Text2PDE: Latent Diffusion Models for Accessible Physics Simulation

Recent advances in deep learning have inspired numerous works on data-driven solutions to partial differential equation (PDE) problems. These neural PDE solvers can often be much faster than their numerical counterparts; however, each presents its unique limitations and generally balances training cost, numerical accuracy, and ease of applicability to different problem setups. To address these limitations, we introduce several methods to apply latent diffusion models to physics simulation. Firstly, we introduce a mesh autoencoder to compress arbitrarily discretized PDE data, allowing for efficient diffusion training across various physics. Furthermore, we investigate full spatio-temporal solution generation to mitigate autoregressive error accumulation.

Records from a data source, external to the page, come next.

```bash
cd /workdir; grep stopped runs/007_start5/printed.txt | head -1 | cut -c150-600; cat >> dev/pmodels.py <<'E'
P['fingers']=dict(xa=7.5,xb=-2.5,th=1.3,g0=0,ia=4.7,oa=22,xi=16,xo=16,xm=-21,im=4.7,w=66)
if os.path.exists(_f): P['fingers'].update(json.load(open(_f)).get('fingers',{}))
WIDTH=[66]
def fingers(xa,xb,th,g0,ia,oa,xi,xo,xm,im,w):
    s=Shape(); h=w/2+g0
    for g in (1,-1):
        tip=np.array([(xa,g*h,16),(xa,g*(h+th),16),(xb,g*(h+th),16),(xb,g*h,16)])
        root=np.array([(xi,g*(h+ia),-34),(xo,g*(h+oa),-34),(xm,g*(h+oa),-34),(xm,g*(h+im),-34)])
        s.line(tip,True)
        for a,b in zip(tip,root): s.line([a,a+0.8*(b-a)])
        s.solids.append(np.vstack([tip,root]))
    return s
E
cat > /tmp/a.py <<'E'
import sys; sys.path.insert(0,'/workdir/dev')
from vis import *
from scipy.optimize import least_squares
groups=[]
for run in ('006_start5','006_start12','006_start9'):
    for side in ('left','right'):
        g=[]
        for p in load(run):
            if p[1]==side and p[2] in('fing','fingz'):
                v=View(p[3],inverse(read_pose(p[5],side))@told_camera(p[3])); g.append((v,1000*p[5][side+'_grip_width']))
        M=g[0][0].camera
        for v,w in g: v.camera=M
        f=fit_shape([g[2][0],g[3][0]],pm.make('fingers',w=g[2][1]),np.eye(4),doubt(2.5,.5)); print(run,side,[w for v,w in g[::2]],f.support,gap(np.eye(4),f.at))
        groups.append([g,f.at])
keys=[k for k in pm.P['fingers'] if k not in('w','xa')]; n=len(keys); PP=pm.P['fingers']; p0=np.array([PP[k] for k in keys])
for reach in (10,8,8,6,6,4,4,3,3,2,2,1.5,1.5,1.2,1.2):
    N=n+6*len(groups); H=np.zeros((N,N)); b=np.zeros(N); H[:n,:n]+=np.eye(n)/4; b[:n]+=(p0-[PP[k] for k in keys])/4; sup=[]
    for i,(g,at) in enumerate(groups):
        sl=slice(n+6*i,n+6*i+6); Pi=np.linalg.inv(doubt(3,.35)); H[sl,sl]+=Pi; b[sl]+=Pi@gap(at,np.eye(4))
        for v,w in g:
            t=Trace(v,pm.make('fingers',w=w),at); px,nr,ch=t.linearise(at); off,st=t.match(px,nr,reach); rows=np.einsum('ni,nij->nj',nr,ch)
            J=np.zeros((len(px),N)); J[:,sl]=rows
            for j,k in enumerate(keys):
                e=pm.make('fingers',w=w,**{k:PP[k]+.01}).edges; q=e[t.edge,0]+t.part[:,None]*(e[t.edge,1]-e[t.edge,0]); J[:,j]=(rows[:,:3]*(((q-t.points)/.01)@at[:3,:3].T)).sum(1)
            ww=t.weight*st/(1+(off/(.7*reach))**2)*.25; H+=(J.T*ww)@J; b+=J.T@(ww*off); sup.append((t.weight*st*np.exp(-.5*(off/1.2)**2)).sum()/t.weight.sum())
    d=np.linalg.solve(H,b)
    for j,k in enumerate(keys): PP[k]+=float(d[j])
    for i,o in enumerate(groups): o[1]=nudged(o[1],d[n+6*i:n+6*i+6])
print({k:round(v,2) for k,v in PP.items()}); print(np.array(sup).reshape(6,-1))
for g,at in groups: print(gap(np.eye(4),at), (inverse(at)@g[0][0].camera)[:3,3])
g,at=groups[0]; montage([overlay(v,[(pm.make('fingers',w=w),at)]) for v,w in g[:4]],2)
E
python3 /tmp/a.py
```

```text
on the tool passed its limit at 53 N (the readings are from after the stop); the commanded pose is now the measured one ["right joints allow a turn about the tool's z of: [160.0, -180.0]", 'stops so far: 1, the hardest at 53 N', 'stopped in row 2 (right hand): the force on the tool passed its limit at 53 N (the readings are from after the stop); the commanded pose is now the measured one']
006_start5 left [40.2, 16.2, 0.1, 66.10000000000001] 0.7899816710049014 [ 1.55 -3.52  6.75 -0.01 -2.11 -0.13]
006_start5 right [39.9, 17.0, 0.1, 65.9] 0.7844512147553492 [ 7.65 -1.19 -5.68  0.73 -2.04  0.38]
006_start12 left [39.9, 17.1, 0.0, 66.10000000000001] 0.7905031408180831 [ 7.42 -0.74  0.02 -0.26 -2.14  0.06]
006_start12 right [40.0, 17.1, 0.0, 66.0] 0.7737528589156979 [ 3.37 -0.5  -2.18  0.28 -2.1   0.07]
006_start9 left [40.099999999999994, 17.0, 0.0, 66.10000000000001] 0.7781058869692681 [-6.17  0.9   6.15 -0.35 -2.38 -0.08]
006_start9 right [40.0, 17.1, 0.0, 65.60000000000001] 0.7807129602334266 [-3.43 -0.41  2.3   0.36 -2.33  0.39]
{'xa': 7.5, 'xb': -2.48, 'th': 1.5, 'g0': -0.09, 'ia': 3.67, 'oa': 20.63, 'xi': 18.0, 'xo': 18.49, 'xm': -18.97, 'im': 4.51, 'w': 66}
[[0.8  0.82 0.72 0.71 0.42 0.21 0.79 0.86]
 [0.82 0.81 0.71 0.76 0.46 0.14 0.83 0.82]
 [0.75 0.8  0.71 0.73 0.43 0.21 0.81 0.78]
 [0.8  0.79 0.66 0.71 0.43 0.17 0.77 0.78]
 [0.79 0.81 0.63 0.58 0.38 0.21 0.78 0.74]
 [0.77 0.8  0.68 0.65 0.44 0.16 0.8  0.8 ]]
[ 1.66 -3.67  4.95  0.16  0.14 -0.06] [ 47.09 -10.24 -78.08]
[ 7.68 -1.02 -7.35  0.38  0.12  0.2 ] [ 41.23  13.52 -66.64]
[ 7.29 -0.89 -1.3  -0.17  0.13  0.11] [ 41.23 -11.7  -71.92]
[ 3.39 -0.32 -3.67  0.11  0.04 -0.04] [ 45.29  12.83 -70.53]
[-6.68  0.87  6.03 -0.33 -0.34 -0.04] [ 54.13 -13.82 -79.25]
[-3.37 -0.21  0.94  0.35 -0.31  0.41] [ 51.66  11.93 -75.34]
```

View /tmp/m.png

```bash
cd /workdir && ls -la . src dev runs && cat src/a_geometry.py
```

Lastly, we investigate conditioning on initial physical quantities, as well as conditioning solely on a text prompt to introduce text2PDE generation. We show that language can be a compact, interpretable, and accurate modality for generating physics simulations, paving the way for more usable and accessible PDE solvers. Through experiments on both uniform and structured grids, we show that the proposed approach is competitive with current neural PDE solvers in both accuracy and efficiency, with promising scaling behavior up to 3 billion parameters. By introducing a scalable, accurate, and usable physics simulator, we hope to bring neural PDE solvers closer to practical use. Neural PDE solvers are an exciting new class of physics solvers that have the potential to improve many aspects of conventional numerical solvers. Initial works have proposed various architectures to accomplish this, such as graph-based (Li & Farimani, 2022; Battaglia et al., 2016), physicsinformed (Raissi et al., 2019), or convolutional approaches (Thuerey et al., 2020). Subsequent work on developing neural operators (Li et al., 2021; Lu et al., 2021; Kovachki et al., 2023) established them as powerful physics approximators that can quickly and accurately predict PDEs, and recent work has focused on improving many of their different aspects. Despite these advances, there are still many factors that limit the practical adoption of neural PDE surrogates. Figure 1: We introduce latent diffusion models for physics simulation, with the remarkable ability of generating an entire PDE rollout from a text prompt. Two generated solutions are displayed with their model inputs.